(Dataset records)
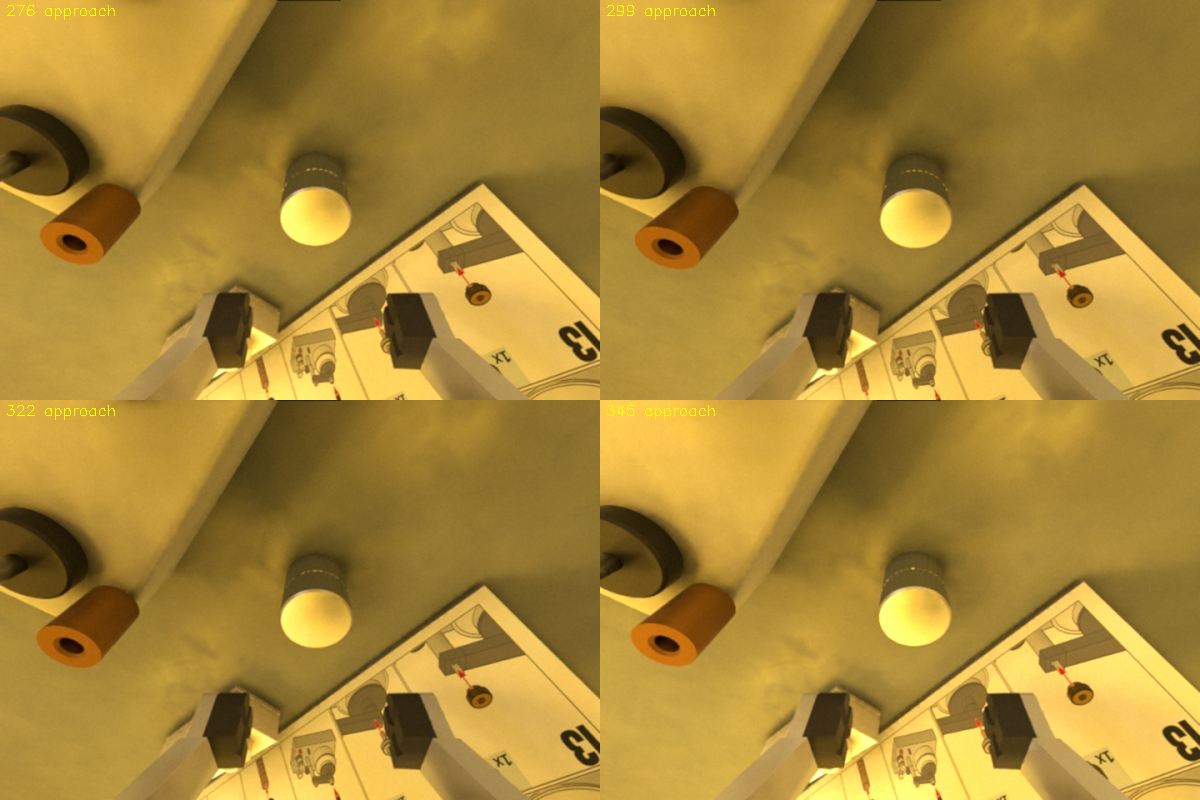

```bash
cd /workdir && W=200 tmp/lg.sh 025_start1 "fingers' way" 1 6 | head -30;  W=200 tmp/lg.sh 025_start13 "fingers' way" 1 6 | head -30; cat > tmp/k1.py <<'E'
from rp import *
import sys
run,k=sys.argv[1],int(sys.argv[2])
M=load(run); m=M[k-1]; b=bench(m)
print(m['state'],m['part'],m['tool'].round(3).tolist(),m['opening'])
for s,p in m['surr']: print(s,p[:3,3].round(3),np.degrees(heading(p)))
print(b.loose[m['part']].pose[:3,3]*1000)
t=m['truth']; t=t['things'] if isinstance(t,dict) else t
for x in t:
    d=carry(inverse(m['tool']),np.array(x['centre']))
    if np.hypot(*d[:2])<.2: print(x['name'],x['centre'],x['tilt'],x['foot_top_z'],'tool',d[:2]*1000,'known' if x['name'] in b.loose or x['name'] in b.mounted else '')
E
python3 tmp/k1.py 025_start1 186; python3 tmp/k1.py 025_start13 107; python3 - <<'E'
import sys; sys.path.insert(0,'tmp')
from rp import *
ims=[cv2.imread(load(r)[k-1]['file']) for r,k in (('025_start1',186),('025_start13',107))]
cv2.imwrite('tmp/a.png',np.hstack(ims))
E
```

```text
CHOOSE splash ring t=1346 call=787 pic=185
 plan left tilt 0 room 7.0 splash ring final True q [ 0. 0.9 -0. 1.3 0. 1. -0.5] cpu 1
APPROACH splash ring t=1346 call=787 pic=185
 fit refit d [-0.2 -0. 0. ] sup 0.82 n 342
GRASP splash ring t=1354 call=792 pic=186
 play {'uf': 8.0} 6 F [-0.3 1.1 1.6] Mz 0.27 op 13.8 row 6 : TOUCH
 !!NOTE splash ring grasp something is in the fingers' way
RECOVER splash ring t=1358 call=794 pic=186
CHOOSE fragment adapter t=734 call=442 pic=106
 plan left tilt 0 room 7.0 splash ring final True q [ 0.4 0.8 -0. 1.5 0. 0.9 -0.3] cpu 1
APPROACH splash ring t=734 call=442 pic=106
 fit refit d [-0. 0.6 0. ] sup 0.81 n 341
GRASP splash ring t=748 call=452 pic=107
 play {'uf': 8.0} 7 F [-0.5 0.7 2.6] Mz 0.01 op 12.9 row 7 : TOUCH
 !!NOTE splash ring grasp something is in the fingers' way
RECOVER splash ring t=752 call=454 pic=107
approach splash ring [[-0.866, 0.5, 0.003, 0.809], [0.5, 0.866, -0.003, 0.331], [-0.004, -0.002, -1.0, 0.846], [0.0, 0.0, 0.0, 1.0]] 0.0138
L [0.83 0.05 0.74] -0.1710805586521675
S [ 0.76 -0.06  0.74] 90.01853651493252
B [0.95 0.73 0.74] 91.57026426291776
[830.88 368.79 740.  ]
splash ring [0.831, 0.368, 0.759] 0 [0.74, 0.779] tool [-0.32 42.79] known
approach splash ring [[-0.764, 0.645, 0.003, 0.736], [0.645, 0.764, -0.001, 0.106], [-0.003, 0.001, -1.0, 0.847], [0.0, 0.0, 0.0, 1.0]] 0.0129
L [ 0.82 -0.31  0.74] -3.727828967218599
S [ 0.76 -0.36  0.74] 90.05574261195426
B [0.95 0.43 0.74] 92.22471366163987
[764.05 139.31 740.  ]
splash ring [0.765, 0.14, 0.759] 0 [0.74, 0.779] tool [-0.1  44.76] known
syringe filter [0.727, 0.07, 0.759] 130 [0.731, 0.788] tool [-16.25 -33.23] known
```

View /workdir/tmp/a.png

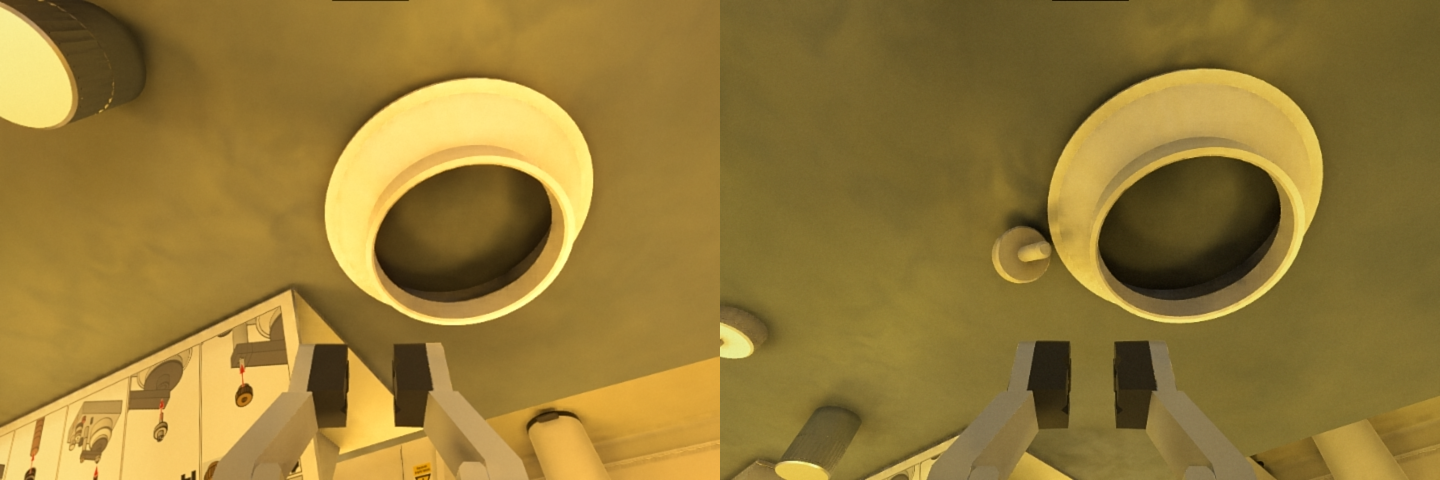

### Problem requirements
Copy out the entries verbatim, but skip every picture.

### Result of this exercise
```bash
cd /workdir && W=200 tmp/lg.sh 025_start1 "fingers' way" 1 6 | head -30;  W=200 tmp/lg.sh 025_start13 "fingers' way" 1 6 | head -30; cat > tmp/k1.py <<'E'
from rp import *
import sys
run,k=sys.argv[1],int(sys.argv[2])
M=load(run); m=M[k-1]; b=bench(m)
print(m['state'],m['part'],m['tool'].round(3).tolist(),m['opening'])
for s,p in m['surr']: print(s,p[:3,3].round(3),np.degrees(heading(p)))
print(b.loose[m['part']].pose[:3,3]*1000)
t=m['truth']; t=t['things'] if isinstance(t,dict) else t
for x in t:
    d=carry(inverse(m['tool']),np.array(x['centre']))
    if np.hypot(*d[:2])<.2: print(x['name'],x['centre'],x['tilt'],x['foot_top_z'],'tool',d[:2]*1000,'known' if x['name'] in b.loose or x['name'] in b.mounted else '')
E
python3 tmp/k1.py 025_start1 186; python3 tmp/k1.py 025_start13 107; python3 - <<'E'
import sys; sys.path.insert(0,'tmp')
from rp import *
ims=[cv2.imread(load(r)[k-1]['file']) for r,k in (('025_start1',186),('025_start13',107))]
cv2.imwrite('tmp/a.png',np.hstack(ims))
E
```

```text
CHOOSE splash ring t=1346 call=787 pic=185
 plan left tilt 0 room 7.0 splash ring final True q [ 0. 0.9 -0. 1.3 0. 1. -0.5] cpu 1
APPROACH splash ring t=1346 call=787 pic=185
 fit refit d [-0.2 -0. 0. ] sup 0.82 n 342
GRASP splash ring t=1354 call=792 pic=186
 play {'uf': 8.0} 6 F [-0.3 1.1 1.6] Mz 0.27 op 13.8 row 6 : TOUCH
 !!NOTE splash ring grasp something is in the fingers' way
RECOVER splash ring t=1358 call=794 pic=186
CHOOSE fragment adapter t=734 call=442 pic=106
 plan left tilt 0 room 7.0 splash ring final True q [ 0.4 0.8 -0. 1.5 0. 0.9 -0.3] cpu 1
APPROACH splash ring t=734 call=442 pic=106
 fit refit d [-0. 0.6 0. ] sup 0.81 n 341
GRASP splash ring t=748 call=452 pic=107
 play {'uf': 8.0} 7 F [-0.5 0.7 2.6] Mz 0.01 op 12.9 row 7 : TOUCH
 !!NOTE splash ring grasp something is in the fingers' way
RECOVER splash ring t=752 call=454 pic=107
approach splash ring [[-0.866, 0.5, 0.003, 0.809], [0.5, 0.866, -0.003, 0.331], [-0.004, -0.002, -1.0, 0.846], [0.0, 0.0, 0.0, 1.0]] 0.0138
L [0.83 0.05 0.74] -0.1710805586521675
S [ 0.76 -0.06  0.74] 90.01853651493252
B [0.95 0.73 0.74] 91.57026426291776
[830.88 368.79 740.  ]
splash ring [0.831, 0.368, 0.759] 0 [0.74, 0.779] tool [-0.32 42.79] known
approach splash ring [[-0.764, 0.645, 0.003, 0.736], [0.645, 0.764, -0.001, 0.106], [-0.003, 0.001, -1.0, 0.847], [0.0, 0.0, 0.0, 1.0]] 0.0129
L [ 0.82 -0.31  0.74] -3.727828967218599
S [ 0.76 -0.36  0.74] 90.05574261195426
B [0.95 0.43 0.74] 92.22471366163987
[764.05 139.31 740.  ]
splash ring [0.765, 0.14, 0.759] 0 [0.74, 0.779] tool [-0.1  44.76] known
syringe filter [0.727, 0.07, 0.759] 130 [0.731, 0.788] tool [-16.25 -33.23] known
```

View /workdir/tmp/a.png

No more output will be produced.